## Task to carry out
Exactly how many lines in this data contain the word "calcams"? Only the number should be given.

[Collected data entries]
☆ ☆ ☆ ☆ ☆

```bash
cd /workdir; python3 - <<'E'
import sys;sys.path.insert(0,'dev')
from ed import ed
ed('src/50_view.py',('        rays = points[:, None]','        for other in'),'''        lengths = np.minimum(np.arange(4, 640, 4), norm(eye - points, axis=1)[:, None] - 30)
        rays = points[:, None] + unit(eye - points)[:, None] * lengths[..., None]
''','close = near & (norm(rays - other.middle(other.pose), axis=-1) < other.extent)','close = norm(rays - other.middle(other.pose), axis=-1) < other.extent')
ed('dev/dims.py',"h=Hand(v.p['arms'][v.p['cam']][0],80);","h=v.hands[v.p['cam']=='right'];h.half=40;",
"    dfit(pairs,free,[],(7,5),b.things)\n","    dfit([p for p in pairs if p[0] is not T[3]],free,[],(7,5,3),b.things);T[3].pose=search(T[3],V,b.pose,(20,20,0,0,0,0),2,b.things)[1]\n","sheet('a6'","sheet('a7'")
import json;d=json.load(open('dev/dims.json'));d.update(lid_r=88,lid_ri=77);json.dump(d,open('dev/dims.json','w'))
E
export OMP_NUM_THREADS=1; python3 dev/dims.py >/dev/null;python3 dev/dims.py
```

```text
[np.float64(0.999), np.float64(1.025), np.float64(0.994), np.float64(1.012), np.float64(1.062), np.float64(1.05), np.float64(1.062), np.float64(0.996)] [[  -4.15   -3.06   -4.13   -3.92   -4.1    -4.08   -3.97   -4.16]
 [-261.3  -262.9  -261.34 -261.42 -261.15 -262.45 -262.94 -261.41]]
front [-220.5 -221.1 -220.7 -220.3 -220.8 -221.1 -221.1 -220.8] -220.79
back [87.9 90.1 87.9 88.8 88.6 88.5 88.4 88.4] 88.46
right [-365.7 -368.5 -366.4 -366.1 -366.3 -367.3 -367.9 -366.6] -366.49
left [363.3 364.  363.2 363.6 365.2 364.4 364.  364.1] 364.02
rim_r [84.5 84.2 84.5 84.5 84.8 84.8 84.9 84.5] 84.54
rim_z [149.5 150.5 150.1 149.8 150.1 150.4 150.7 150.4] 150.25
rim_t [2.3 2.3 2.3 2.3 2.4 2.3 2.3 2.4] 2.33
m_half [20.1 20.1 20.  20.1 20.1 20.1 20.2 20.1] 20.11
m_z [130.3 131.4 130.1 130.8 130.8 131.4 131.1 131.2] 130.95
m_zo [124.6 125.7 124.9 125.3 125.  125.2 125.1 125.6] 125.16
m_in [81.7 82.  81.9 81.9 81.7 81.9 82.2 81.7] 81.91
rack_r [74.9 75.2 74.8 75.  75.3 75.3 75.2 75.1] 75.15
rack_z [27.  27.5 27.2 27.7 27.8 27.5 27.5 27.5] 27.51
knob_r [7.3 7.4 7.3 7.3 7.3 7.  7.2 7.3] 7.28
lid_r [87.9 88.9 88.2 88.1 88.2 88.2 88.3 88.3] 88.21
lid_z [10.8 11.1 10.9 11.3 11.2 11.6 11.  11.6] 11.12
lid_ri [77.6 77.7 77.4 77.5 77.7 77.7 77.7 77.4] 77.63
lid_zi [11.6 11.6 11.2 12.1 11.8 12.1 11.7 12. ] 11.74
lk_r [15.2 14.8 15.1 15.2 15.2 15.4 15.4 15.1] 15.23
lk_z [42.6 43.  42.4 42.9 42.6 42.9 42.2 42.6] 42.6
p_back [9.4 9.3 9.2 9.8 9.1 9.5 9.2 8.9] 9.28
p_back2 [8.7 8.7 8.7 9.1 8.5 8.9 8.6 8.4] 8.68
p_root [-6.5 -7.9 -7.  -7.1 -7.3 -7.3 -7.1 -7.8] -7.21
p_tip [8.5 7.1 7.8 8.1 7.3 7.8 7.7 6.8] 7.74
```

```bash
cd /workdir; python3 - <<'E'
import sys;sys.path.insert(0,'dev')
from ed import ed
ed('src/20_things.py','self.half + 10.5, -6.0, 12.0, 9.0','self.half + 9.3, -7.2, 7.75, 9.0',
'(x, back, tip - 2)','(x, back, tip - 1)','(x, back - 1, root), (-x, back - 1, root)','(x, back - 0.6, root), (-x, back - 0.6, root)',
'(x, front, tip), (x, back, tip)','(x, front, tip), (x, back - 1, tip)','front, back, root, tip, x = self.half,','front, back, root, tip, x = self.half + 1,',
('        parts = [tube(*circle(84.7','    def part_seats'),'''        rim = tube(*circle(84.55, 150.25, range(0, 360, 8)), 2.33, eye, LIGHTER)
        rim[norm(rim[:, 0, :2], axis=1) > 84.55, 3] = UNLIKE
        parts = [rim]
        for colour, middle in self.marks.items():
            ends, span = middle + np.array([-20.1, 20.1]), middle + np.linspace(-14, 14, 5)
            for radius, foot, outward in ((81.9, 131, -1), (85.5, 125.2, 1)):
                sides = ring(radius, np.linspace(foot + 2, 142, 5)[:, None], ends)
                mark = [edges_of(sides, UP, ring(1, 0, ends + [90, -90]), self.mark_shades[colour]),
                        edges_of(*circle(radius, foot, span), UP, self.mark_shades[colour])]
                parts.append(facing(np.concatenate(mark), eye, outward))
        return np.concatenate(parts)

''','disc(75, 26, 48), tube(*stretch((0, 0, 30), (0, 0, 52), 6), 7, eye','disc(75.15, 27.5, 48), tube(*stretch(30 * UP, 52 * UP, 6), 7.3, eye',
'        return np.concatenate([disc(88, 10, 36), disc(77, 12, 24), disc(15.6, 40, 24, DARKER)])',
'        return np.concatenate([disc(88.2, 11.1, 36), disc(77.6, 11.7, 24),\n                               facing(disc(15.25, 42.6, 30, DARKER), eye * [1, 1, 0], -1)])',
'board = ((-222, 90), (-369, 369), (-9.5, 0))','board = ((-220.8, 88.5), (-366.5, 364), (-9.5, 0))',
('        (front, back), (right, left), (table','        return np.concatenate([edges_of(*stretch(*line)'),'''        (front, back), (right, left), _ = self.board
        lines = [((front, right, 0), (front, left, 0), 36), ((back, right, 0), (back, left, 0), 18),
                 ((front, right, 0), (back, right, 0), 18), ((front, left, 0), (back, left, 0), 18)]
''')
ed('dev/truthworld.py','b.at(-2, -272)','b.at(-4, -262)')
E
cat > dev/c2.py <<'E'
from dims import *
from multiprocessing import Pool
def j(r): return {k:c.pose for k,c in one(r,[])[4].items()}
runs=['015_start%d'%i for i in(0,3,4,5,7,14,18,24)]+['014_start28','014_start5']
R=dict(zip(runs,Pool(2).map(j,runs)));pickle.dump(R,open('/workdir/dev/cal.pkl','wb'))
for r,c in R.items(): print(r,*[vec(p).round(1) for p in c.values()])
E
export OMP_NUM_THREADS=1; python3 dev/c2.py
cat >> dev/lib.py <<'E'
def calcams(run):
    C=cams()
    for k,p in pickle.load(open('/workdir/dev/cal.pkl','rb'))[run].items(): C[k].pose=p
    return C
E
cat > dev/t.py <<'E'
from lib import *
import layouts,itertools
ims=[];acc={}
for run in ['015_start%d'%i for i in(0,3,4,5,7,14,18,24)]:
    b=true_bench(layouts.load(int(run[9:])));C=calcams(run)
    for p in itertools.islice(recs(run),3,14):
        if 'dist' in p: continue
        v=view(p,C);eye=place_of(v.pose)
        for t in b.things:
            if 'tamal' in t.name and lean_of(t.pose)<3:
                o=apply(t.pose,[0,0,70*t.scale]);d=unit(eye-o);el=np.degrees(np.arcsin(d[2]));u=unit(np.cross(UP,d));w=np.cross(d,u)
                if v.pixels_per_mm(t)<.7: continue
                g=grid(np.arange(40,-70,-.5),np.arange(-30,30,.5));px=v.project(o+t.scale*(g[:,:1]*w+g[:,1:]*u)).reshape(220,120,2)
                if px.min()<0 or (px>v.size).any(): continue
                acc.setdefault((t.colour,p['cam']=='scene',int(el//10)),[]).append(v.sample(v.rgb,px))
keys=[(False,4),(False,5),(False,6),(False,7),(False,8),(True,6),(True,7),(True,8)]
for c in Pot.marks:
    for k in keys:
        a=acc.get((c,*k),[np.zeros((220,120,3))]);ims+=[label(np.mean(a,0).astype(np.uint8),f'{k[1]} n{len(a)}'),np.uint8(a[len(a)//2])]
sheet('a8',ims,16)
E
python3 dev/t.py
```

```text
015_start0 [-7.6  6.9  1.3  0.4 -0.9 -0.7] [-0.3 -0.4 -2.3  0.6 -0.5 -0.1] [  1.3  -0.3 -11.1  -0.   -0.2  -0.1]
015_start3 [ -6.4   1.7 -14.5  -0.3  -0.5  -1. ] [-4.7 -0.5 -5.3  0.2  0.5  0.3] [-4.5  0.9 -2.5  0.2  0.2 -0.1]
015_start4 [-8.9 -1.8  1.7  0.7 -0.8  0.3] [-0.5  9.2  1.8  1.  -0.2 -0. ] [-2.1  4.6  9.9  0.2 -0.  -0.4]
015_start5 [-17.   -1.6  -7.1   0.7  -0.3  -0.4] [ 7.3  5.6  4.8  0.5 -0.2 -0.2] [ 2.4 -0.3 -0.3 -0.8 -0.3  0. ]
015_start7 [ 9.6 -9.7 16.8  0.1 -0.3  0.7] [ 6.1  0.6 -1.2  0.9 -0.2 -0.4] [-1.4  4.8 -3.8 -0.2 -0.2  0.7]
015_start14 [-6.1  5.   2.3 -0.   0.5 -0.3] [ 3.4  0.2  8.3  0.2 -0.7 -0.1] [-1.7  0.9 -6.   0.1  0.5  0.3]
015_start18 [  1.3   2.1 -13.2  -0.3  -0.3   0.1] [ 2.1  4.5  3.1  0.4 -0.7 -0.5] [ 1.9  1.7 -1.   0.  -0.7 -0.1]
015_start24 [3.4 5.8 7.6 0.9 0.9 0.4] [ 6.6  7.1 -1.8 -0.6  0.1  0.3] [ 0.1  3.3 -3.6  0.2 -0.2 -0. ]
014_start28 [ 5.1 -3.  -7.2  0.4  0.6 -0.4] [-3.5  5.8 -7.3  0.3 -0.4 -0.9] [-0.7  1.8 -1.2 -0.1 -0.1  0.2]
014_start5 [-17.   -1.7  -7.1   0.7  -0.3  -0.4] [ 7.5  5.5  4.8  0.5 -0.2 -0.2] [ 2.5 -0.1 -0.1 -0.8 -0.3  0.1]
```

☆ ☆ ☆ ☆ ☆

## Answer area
2